Memet Djumhana: Saya Kecewa Caranya Seperti Ini

JAKARTA – Presiden Toyota Team Indonesia, Memet Djumhana, akhirnya angka bicara terkait SK IMI yang menganulir hasil sidang Tim Panel Banding beberapa waktu lalu.

Polemik yang terjadi pasca keluarnya Surat Keputusan IMI terkait Juara Nasional Indonesia Touring Car Race (ITCR) Max masih berbuntut panjang. Pasalnya, Toyota Team Indonesia, sebagai tim yang dirugikan atas SK tersebut melihat bahwa ada cara-cara yang tidak wajar atas keluarnya SK tersebut.

“Saya kecewa banget, keputusan itu aneh banget. Tapi daripada ada selisih dengan pihak lain, saya akan menempuh jalaur lain. Tapi itu belum bisa saya publish ke teman-teman. (Kecurangan) Itu nyata banget dan semua orang tahu duduk masalahnya, dan kok bisa seperti ini akhirnya,” ujar Memet Djumhana.

Bagi pria yang telah malang melintang di dunia motorsport ini, kalau Toyota Team Indonesia kalah denganĀ  cara yang wajar, itu bukan masalah. Namun yang terjadi, ada praktik kotor yang disinyalir menjadi landasan atas pengeluaran SK tersebut.

“Ini mah ngarang-ngarang (keputusannya). Kalau mau juara ya silakan saja ambil, tapi jangan seperti ini caranya, malu lah kalau kaya gini caranya,” tambah Memet Djumhana.

Jika Toyota Team Indonesia mau memprotes apa yang tejadi saat putaran terakhir yang digelar di BSD, Tangerang, bisa saja. Saat itu, Alvin Bahar dengan Honda Jazznya kedapatan underweight saat penimbangan usai melakukan kualifikasi.

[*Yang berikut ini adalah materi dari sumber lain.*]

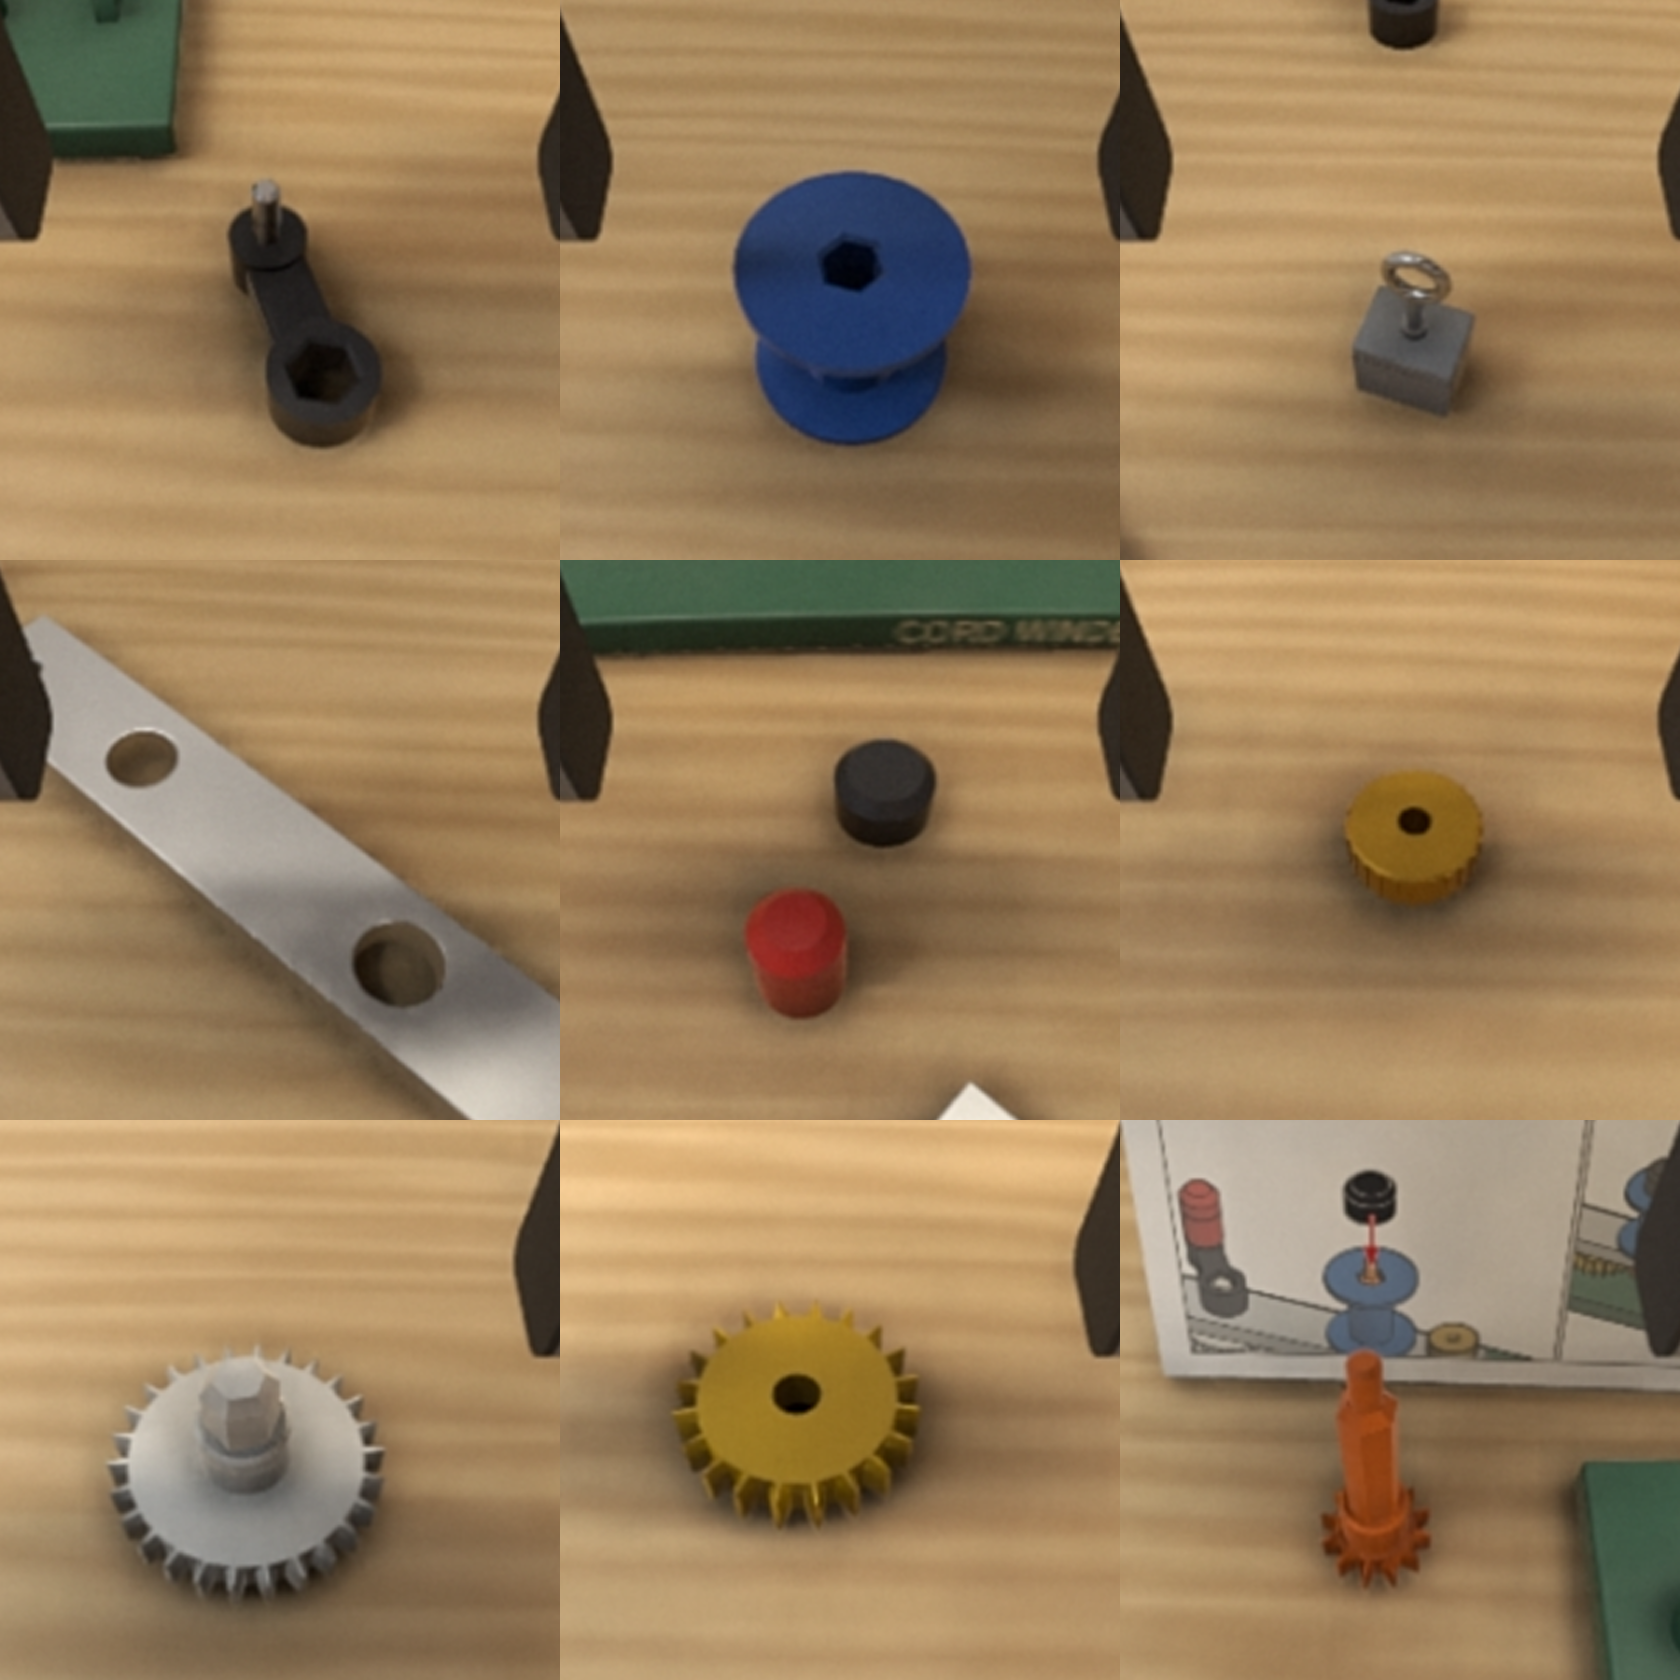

Minim bobot yang diperbolehkan adalah 1.050 kg, namun saat penimbangan mobil dengan kelir merah dan hitam tersebut kurang dari bobot minimum, yakni 1.047 kg, artinya memang mobil tersebut underweight dan harus memulai balapan dari posisi paling belakang atau didiskualifikasi dan tidak bisa mengikuti balapan.

“”Dia underweight. Gini, intinya si Jepang (Toshio Obara dan Hori San) tidak mau ada banyak protes, walaupun ketahuan itu salah. Karena ini kan balapan, ya sudah balapan saja. Kalau sifatnya tidak terlalu signifikan, ya sudah biarin aja. Mereka (TRD Indonesia) tahu itu underweight,” pungkasnya.

Tapi apakah saat mobil underweight itu langsung ada penindakan? Tidak! Justru beberapa pihak mengklaim bahwa sensor timbangan rusak. Apabila rusak, mungkin empat mobil sebelum mobil Alvin naik ke timbangan, juga mengalami kerusakan, tapi keempat mobil tersebut tidak mengalami kesalahan dalam penimbangan.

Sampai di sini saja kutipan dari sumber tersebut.